Lo que queda atrás

Me da miedo

“Me da miedo”

Dària, 2 marzo de 2120

La llegada a casa fue igual de silenciosa y llena de dolor.

Dària se fue directa a su cama y se hizo un ovillo con la ropa todavía puesta. Su rostro estaba pálido y tenía los ojos vidriosos por haber contenido las lágrimas demasiado rato.

Josep y Mara la observaron desde la puerta, impotentes. No sabían cómo consolarla, cómo hacer que no sufriera. Ellos mismos también estaban rotos.

Josep le dio unas palmaditas a Mara en la espalda, animándola a acompañar a su hermana. Ella caminó despacio y se sentó en la cama. Le acarició el brazo y sintió cómo Dària temblaba entre sollozos.

Se acostó a su lado y la abrazó con fuerza por detrás. Lloraron juntas. Compartieron su dolor en un silencio roto solo por su propia respiración entrecortada.

Los pasos cortos de Josep resonaban en el pasillo. Se acercaba a la puerta, pero al final se alejaba de nuevo. Tampoco sabía cómo ayudarlas. Hubiera dado su vida si con eso desaparecían todos los problemas.

Cuando se calmaron, Dària se dio la vuelta y se quedó cara a cara con su hermana. Mara la acarició, todavía afectada.

—Bueno, pues esto se acabó, ¿no? —dijo Dària con un intento de sonrisa.

—Para nada. Vamos a ir a Viridia y te van a intervenir.

Dària rió sin ganas.

—Vamos, Mara… Las dos sabemos que eso es imposible.

—No. Lo vamos a conseguir, aunque tenga que dejarme la piel trabajando o traficando con lo que sea.

Dària no contestó. Se quedó boca arriba, con la mirada perdida en algún punto del techo.

Josep llamó suavemente a la puerta, que estaba entreabierta.

—¿Puedo pasar, xiquetes?

Avanzó con pasos lentos y se sentó en el borde de la cama.

—Yo no puedo pagaros los pasajes. Pero sí puedo daros todo lo que tengo y lo que seguirán enviándome mis hijos para ayudaros a pagarlos.

—No, Josep. Ese dinero lo necesitas para vivir. ¿Qué vas a comer si te quedas sin nada? —contestó Dària.

—Bueno, ya veré cómo me las apaño…

—Déjalo, Josep —lo interrumpió Mara—. Iremos a Viridia, sea como sea, pero no a costa de tu vida.

En ese momento, Mara sintió una punzada aún más fuerte en el pecho. Dejar a Josep solo. Sin nadie que lo cuidara. Sin nadie que lo encontrara si volvía a caer. Otra vez abandonado por sus seres queridos.

Se incorporó y lo abrazó con fuerza.

—Ey, ey, no te preocupes por mí, Mara. Todo irá bien. Concentraros en conseguir subir a esa nave antes de que sea tarde.

—Pero tú… —Mara seguía ofuscada.

—Yo ya veré… Ahora solo importa la salud de tu hermana.

Los dos la miraron. Dària volvió a llorar.
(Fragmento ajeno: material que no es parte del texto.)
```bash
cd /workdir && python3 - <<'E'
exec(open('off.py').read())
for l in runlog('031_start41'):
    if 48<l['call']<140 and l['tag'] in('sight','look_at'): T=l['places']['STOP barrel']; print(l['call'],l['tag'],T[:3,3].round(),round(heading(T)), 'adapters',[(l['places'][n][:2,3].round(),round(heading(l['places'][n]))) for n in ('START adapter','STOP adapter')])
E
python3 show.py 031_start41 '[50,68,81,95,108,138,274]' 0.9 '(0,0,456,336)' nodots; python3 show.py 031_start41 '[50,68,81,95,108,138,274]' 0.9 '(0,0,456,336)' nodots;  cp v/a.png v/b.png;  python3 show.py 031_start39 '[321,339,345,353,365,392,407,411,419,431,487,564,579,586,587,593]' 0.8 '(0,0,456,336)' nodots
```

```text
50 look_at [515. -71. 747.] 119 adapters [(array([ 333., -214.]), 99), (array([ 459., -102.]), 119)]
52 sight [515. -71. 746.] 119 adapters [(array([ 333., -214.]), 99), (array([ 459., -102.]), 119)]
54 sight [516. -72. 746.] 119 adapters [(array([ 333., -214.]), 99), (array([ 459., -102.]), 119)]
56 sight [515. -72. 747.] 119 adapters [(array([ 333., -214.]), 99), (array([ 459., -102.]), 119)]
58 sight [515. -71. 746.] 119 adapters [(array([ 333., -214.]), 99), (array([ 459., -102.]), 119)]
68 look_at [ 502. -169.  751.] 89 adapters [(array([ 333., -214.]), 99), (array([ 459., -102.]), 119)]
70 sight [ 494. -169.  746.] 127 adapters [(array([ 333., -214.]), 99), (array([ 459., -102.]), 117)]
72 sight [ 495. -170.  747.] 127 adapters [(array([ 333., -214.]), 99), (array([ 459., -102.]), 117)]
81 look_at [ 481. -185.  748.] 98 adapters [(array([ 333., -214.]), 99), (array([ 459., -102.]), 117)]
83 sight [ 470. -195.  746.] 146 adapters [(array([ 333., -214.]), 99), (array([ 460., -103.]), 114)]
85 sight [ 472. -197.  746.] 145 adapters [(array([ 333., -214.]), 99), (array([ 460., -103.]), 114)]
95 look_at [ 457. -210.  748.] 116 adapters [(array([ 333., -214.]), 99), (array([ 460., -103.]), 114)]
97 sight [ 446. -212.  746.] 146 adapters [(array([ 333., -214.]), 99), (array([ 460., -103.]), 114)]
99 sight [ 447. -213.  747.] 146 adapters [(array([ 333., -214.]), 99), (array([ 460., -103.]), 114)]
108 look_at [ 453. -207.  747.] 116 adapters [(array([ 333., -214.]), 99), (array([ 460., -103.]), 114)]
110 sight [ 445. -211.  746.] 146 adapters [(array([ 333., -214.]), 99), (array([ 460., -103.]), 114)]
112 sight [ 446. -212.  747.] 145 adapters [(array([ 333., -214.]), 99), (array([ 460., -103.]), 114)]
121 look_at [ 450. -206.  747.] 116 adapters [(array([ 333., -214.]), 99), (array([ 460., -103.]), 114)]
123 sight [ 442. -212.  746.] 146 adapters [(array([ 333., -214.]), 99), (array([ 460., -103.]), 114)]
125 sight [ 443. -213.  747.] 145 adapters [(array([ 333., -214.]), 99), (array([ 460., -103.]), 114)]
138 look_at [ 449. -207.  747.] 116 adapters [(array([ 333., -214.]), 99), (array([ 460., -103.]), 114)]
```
Un sonido estridente rompió el silencio. El dispositivo de Mara parpadeaba. Se tensó al instante, anticipando las implicaciones. Cuando miró la pantalla, un mensaje apareció ante sus ojos:

“Mara Brell, mañana a las 11 h debe presentarse en su Centro de Vigilancia ‘La Atalaya’.”

—¿Y ahora qué he hecho yo? —murmuró.

—¿Qué es eso? —preguntó Dària.

Mara sopesó si esconderle todo el episodio con La Atalaya o contárselo. Optó por la verdad. No le gustaría nada, pero al menos apartaría su mente del problema principal.

—Es una citación de La Atalaya…

—¿Por lo del centro robotizado? —Dària se tensó.

—Es una larga historia…

—Pues habla —zanjó su hermana.

Mara repitió todo lo sucedido, igual que había hecho con Josep horas antes.

—¿Te quitó las acusaciones? ¿Y la multa? —Dària no daba crédito.

Josep, sentado en la cama, negaba con la cabeza de vez en cuando, incrédulo.

—Y, probablemente, consiguió lo del escáner, Dària —dijo Mara.

—¡Eso es lo que estaba diciendo el técnico! —cayó en la cuenta su hermana— ¡Qué fuerte! Pero ¿qué quiere de ti, Mara?

Mara no supo qué responder.

—No lo sabemos —contestó Josep por ella— Pero algo quiere, seguro. Y espero que no sea nada que te perjudique, Mara.

—No lo sé, yo tampoco entiendo nada.

Dària bajó la mirada y tragó saliva.

—Me da miedo, Mara —susurró—. ¿Y la citación de ahora? ¿Qué es?

—Puf… no lo sé. Espero que no sea un arrepentimiento y me vuelvan a acusar…

El resto de la tarde pasó entre preguntas sin respuesta y momentos dolorosos de aceptación. Dària no quiso cenar y se acostó pronto. Mara la acompañó para arroparla, como si fuera de nuevo una niña pequeña.

—Dària, nos vamos a ir y te van a operar. Voy a hacer lo imposible para conseguirlo.

—Mara… aunque consiguieras los créditos, no llego. ¿Por qué no lo aceptas? —susurró Dària, derrotada.

—¿Aceptar? ¿Desde cuándo he aceptado yo algo a la primera?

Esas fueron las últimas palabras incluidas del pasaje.